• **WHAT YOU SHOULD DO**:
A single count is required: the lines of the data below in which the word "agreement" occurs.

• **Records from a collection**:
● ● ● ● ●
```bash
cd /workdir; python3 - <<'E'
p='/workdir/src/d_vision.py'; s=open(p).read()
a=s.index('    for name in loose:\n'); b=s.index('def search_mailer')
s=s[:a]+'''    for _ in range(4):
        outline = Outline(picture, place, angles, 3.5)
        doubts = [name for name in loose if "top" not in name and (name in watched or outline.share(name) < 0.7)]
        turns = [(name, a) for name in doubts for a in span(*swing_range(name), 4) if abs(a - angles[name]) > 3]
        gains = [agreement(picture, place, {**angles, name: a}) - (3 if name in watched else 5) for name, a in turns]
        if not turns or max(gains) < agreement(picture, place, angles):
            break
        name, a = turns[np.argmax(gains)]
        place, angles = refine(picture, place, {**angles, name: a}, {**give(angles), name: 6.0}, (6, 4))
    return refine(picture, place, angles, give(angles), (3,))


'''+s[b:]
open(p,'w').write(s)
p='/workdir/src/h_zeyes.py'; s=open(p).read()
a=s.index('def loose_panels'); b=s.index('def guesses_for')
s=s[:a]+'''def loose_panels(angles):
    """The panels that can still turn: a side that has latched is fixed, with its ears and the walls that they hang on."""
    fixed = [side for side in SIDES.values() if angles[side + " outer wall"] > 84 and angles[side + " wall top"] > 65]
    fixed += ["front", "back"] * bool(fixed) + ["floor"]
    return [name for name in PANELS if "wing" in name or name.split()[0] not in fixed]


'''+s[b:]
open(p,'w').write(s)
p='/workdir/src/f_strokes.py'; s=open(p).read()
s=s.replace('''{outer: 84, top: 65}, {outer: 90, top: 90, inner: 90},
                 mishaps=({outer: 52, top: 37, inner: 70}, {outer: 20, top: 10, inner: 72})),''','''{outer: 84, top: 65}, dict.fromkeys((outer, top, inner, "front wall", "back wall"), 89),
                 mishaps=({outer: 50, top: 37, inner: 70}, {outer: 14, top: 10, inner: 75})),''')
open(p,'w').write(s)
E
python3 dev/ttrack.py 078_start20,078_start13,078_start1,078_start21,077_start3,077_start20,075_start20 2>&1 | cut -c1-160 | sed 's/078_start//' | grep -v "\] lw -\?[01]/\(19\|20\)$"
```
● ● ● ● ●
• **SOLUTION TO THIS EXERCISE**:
2